Recensione - Mega Man 11

Dopo circa trent’anni, Capcom rispolvera finalmente la sua storica mascotte, Mega Man, che fece scuola nel periodo d'oro degli action-platform a 8 e 16 bit. Abbiamo finalmente potuto provare a fondo Mega Man 11: eccovi cosa ne pensiamo!

Il Gioco

Nato nel 1987 riscuotendo un successo fuori dal comune sia in Giappone che nel resto del mondo, Mega Man non ha avuto una vita facile nell'ultimo decennio, ricevendo spesso e volentieri delle produzioni non proprio all’altezza della fama che lo precede. Con Mega Man 11 Capcom vuole però riscattarsi proponendoci un vero e proprio ritorno alle origini: infatti già dalle fasi iniziali del gioco vediamo come la narrativa sia appena abbozzata rispetto ad altri Mega Man, che invece vedevano cinematiche e filmati tra gli intermezzi.

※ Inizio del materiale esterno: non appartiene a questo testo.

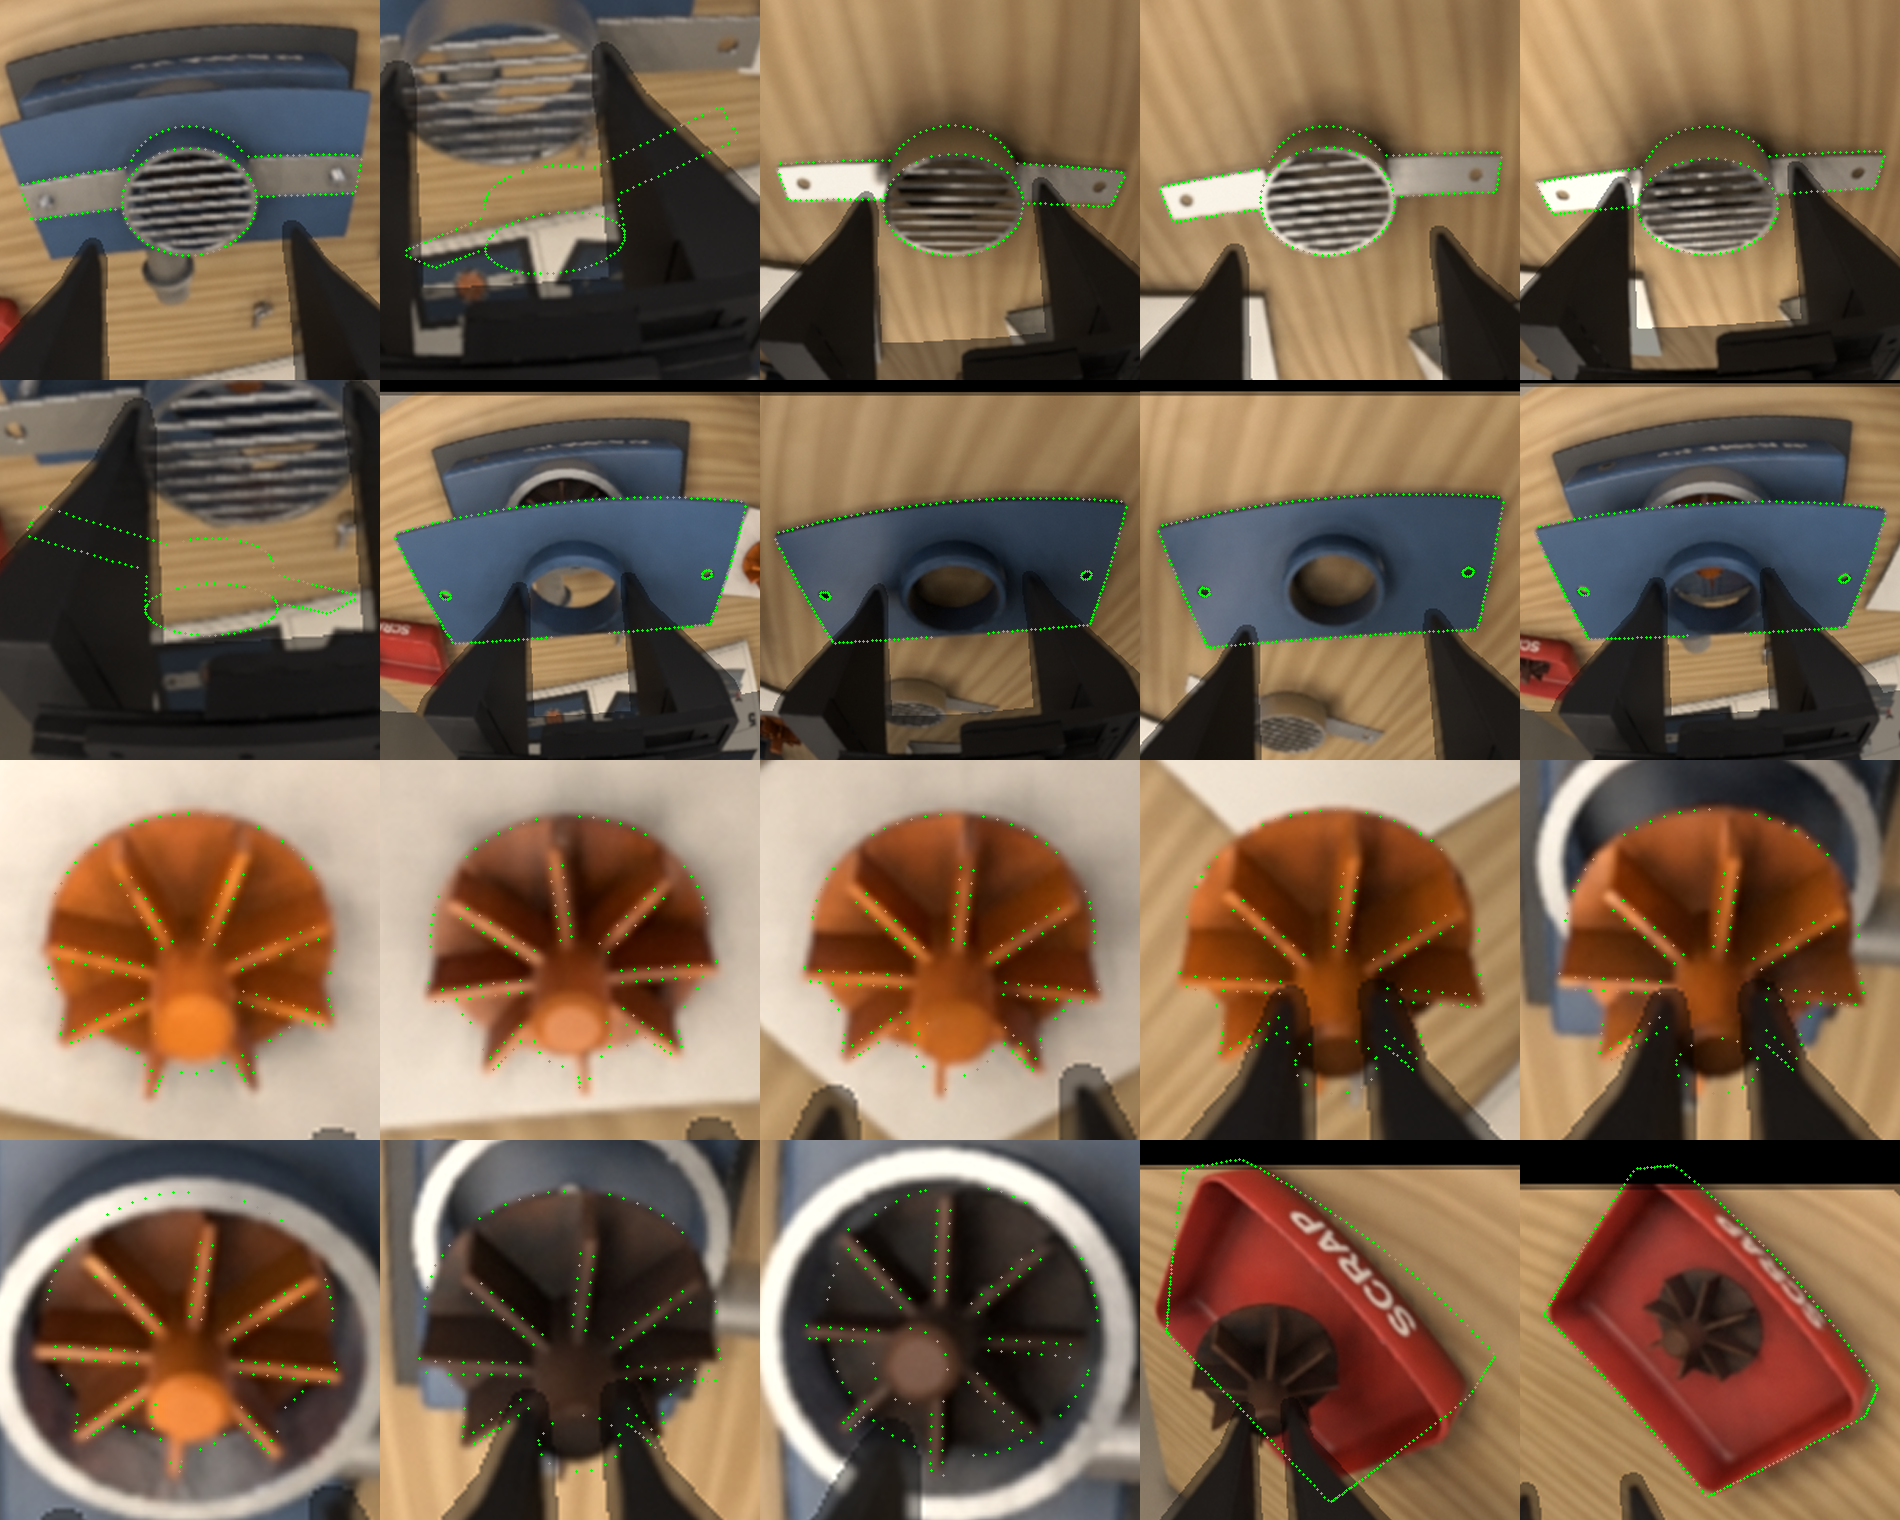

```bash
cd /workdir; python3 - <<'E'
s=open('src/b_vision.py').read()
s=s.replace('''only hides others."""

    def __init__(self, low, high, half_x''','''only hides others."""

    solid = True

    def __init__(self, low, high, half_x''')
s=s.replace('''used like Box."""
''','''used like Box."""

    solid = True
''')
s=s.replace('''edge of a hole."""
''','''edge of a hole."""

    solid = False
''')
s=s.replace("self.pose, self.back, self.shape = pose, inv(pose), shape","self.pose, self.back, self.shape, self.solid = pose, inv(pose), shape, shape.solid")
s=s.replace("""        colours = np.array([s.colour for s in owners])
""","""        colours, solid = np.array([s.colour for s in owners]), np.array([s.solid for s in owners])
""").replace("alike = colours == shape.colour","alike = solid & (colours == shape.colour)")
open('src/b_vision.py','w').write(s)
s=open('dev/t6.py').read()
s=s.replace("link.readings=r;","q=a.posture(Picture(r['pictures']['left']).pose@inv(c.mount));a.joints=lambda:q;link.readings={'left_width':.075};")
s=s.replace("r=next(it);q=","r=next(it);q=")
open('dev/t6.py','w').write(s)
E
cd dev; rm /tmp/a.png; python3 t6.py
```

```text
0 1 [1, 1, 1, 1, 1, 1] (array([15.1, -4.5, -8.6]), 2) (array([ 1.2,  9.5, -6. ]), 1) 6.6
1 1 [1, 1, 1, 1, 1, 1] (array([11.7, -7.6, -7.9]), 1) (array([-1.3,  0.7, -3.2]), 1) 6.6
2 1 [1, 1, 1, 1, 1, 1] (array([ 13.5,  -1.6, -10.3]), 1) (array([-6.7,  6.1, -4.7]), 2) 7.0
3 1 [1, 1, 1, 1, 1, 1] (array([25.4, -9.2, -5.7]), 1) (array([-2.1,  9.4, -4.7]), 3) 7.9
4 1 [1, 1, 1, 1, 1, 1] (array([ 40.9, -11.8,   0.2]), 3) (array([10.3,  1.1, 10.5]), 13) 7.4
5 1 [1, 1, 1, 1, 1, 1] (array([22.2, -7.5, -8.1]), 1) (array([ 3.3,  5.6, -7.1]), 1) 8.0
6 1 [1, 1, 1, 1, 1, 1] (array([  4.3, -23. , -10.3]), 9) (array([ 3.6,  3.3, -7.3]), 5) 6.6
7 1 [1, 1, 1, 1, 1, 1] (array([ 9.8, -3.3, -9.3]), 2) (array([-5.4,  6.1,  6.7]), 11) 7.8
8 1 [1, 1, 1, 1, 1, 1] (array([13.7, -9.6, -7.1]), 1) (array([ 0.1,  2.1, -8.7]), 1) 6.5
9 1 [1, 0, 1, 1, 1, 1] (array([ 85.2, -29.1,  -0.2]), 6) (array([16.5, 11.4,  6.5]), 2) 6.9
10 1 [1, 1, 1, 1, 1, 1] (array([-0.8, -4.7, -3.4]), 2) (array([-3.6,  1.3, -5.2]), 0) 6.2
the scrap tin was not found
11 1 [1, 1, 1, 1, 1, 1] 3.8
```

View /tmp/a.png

Qui abbiamo soltanto un accenno della rivalità tra il Dr Light e il Dr Wily, dove quest’ultimo anni prima aveva progettato il Double Gear, ossia uno strumento valido per potenziare i robot con due tipi di abilità: la velocità e la potenza. Il consiglio di amministrazione decise però che ai tempi non era l’idea più all’avanguardia, così negli anni a venire Wily progettò la sua vendetta. Troviamo quindi oggi il Dr Light a lavoro su alcuni robot mentre irrompe nel laboratorio proprio Wily, che grazie ad un nuovo congegno riesce a rapire e riprogrammare tutti i robot del suo rivale. E' questo il momento in cui entriamo in scena noi, ovvero Mega Man, con l’obiettivo di salvare il mondo e recuperare gli otto Robot Master del Dr Light proprio sfruttando il Double Gear sviluppato da Wily anni prima. E qui inizia l’avventura di Mega Man 11, facendo appunto affidamento ad un incipit narrativo non tra i più brillanti e originali, ma utile per dare maggior spazio al gameplay di gioco, su cui si sono fatti i principali sforzi.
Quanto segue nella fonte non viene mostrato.